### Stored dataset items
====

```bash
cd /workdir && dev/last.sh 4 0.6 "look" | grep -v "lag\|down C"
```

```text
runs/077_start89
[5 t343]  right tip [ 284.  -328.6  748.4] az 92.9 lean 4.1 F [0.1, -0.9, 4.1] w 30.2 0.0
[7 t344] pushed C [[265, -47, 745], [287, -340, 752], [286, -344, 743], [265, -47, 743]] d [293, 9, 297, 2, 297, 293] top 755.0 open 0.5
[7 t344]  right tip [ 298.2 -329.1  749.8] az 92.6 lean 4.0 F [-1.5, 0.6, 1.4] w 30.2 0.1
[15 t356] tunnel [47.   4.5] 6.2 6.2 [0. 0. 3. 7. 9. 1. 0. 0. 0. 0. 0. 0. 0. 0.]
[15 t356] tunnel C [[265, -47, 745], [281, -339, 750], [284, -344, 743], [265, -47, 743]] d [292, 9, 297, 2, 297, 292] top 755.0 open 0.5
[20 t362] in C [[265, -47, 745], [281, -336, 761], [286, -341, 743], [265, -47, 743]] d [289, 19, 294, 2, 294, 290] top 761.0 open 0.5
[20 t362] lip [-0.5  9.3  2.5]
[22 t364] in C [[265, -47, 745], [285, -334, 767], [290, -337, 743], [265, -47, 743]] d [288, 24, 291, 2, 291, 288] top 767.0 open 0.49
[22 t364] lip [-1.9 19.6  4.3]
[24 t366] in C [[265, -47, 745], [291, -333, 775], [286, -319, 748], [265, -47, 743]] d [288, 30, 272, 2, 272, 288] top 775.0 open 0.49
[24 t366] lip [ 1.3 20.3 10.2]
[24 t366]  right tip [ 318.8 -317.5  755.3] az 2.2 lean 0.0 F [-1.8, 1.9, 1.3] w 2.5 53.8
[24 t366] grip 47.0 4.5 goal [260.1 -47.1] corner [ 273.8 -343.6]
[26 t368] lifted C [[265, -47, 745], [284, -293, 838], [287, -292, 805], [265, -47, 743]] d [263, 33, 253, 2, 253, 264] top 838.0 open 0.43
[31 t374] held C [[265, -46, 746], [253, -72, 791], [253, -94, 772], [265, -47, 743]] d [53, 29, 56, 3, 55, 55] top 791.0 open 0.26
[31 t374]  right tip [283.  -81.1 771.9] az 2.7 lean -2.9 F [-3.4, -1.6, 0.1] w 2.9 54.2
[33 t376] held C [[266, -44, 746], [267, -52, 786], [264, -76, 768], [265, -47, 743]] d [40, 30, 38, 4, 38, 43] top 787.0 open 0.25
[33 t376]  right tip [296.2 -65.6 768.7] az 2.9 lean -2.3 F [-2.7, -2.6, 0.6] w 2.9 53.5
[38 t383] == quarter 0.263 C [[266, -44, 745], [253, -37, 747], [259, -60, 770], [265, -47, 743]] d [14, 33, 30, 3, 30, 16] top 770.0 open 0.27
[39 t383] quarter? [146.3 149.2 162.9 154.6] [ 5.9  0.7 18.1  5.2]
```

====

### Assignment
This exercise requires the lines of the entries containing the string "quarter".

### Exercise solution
[38 t383] == quarter 0.263 C [[266, -44, 745], [253, -37, 747], [259, -60, 770], [265, -47, 743]] d [14, 33, 30, 3, 30, 16] top 770.0 open 0.27
[39 t383] quarter? [146.3 149.2 162.9 154.6] [ 5.9  0.7 18.1  5.2]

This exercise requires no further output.